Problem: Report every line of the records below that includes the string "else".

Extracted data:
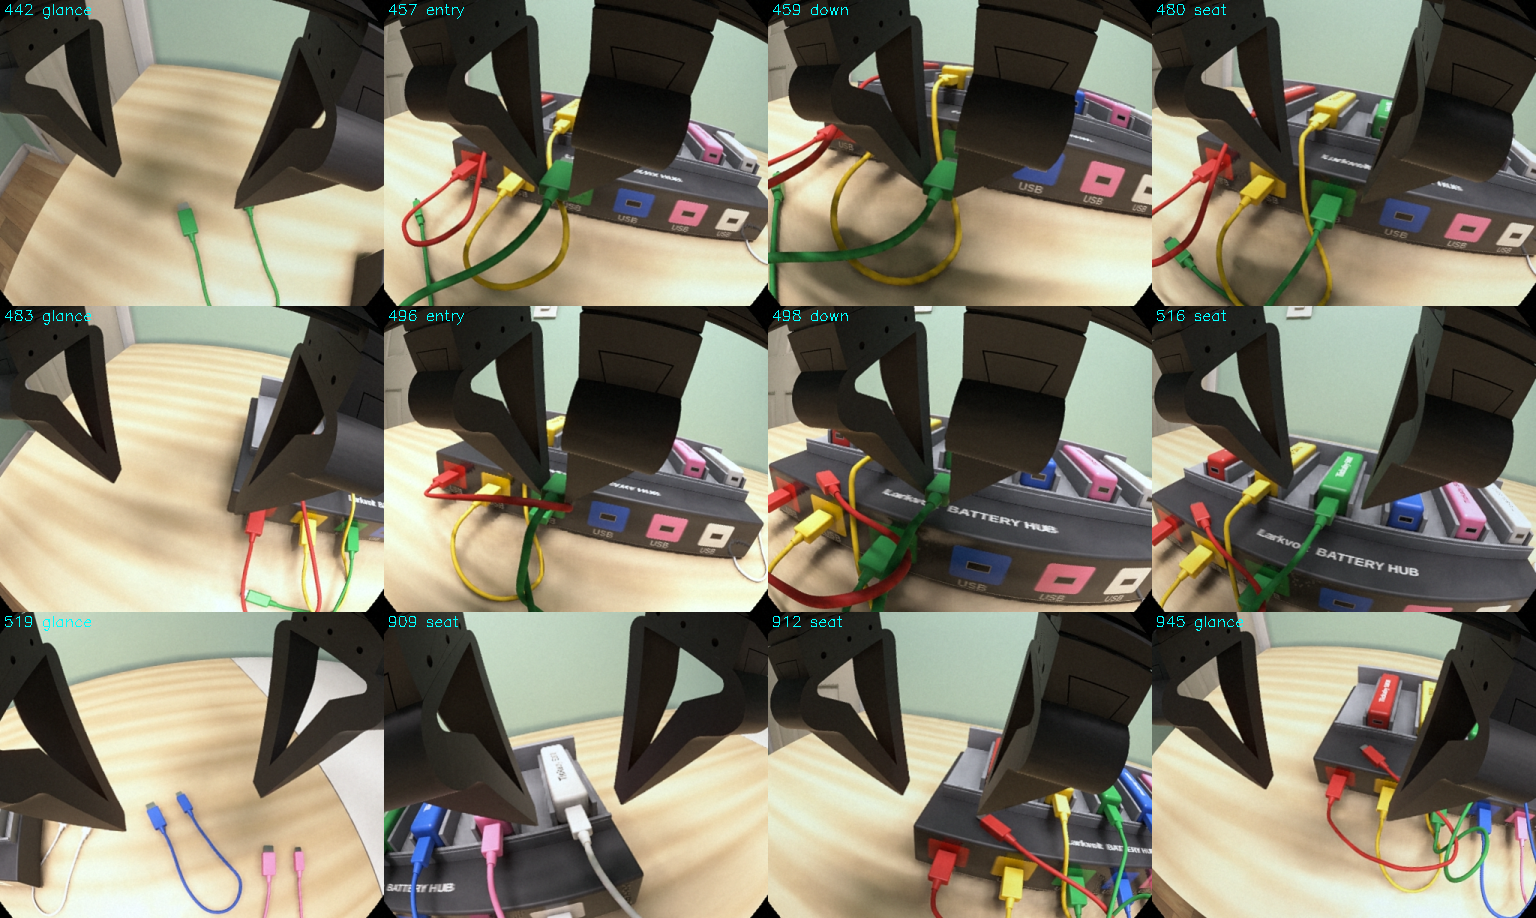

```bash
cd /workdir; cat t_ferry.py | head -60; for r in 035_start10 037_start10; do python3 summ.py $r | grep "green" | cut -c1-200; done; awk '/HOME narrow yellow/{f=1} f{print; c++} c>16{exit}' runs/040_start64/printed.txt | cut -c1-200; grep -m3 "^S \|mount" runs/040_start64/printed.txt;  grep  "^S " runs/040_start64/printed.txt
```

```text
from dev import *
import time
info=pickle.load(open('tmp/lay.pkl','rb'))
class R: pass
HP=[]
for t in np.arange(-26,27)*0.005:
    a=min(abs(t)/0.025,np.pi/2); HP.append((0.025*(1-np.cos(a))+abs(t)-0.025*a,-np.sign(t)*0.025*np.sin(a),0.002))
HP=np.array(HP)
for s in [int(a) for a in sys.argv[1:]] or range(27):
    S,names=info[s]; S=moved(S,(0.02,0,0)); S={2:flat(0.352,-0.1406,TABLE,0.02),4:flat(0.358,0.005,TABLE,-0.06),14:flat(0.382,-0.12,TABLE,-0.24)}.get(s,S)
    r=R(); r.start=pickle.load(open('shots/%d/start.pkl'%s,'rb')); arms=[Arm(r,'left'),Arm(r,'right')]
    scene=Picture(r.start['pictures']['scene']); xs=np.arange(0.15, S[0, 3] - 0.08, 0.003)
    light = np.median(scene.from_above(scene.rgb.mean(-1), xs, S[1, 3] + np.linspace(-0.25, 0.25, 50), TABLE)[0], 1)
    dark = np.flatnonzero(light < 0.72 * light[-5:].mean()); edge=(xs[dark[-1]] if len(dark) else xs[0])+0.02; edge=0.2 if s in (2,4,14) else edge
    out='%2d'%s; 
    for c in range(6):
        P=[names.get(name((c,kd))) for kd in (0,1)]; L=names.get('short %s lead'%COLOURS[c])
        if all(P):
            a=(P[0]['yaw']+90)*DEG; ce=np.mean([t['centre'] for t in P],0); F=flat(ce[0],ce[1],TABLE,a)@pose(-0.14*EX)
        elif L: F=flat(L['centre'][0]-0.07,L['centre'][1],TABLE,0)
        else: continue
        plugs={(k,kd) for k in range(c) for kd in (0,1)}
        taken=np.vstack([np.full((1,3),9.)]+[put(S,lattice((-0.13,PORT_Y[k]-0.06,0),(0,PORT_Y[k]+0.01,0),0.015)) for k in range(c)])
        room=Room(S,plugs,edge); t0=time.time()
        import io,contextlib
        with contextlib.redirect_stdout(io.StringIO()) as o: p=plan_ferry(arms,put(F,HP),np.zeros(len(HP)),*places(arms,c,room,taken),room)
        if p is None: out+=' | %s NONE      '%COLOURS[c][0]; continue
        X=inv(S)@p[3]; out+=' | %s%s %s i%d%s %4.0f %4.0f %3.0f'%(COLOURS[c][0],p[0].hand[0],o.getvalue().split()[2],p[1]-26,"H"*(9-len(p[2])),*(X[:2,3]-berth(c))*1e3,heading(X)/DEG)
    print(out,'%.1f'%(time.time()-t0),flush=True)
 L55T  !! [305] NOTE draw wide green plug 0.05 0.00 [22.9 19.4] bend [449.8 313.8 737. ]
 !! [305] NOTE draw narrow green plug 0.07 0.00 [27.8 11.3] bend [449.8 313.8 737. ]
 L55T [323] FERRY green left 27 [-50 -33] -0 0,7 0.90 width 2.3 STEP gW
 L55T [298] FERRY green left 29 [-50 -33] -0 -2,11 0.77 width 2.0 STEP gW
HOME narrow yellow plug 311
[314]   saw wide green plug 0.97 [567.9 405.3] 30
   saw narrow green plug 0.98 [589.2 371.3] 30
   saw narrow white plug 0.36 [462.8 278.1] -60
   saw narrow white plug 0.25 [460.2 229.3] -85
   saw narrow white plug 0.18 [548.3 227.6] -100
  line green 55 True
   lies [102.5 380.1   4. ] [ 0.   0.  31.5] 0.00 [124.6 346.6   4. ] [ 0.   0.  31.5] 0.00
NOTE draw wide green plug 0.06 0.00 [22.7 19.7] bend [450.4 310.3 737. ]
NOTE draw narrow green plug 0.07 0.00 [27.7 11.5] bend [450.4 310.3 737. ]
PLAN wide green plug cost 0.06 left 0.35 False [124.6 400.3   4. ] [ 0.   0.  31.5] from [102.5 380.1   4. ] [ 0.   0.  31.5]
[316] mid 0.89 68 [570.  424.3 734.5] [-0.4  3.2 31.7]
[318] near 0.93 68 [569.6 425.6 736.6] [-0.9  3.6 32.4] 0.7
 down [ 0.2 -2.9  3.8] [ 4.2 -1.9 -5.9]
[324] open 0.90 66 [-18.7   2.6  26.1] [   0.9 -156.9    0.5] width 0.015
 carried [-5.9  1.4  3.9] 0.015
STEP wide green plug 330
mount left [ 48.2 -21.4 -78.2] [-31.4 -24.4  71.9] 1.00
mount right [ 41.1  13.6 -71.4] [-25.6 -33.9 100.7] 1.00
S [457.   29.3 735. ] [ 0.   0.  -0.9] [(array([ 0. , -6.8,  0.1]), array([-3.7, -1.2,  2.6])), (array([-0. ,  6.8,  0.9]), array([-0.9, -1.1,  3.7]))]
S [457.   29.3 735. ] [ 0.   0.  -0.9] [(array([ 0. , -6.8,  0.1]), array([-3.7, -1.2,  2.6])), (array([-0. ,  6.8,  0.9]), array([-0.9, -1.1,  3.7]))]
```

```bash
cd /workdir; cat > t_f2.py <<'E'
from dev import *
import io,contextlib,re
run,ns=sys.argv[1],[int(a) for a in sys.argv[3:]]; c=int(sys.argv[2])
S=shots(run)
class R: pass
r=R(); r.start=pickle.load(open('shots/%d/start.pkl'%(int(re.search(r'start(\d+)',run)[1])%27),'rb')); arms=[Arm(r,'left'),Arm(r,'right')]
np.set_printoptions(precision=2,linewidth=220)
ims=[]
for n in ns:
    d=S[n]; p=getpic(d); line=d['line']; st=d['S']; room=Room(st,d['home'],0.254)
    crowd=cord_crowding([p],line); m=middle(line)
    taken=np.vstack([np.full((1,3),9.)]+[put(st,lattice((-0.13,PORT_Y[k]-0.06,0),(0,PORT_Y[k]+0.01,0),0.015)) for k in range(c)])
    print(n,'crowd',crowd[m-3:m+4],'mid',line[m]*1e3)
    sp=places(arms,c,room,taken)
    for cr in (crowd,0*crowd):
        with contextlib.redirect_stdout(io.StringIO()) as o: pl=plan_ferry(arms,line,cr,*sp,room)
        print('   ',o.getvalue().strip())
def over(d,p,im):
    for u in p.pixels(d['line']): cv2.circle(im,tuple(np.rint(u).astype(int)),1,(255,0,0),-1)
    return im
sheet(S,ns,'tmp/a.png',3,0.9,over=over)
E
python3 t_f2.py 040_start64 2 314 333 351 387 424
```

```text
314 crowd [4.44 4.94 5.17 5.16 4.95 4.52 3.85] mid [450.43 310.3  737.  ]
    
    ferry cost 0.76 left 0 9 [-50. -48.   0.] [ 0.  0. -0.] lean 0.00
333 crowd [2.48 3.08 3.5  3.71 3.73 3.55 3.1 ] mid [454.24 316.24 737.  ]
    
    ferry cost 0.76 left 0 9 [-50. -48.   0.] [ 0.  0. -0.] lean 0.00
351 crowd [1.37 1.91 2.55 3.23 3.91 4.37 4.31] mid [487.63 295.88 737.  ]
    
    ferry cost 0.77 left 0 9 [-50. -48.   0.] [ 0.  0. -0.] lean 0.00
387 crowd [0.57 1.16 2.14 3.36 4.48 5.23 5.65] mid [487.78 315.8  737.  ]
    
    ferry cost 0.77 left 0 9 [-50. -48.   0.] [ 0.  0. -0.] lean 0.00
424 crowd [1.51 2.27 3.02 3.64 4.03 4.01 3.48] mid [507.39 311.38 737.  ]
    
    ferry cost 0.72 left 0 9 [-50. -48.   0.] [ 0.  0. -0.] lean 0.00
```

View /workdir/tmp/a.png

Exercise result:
    dark = np.flatnonzero(light < 0.72 * light[-5:].mean()); edge=(xs[dark[-1]] if len(dark) else xs[0])+0.02; edge=0.2 if s in (2,4,14) else edge
        else: continue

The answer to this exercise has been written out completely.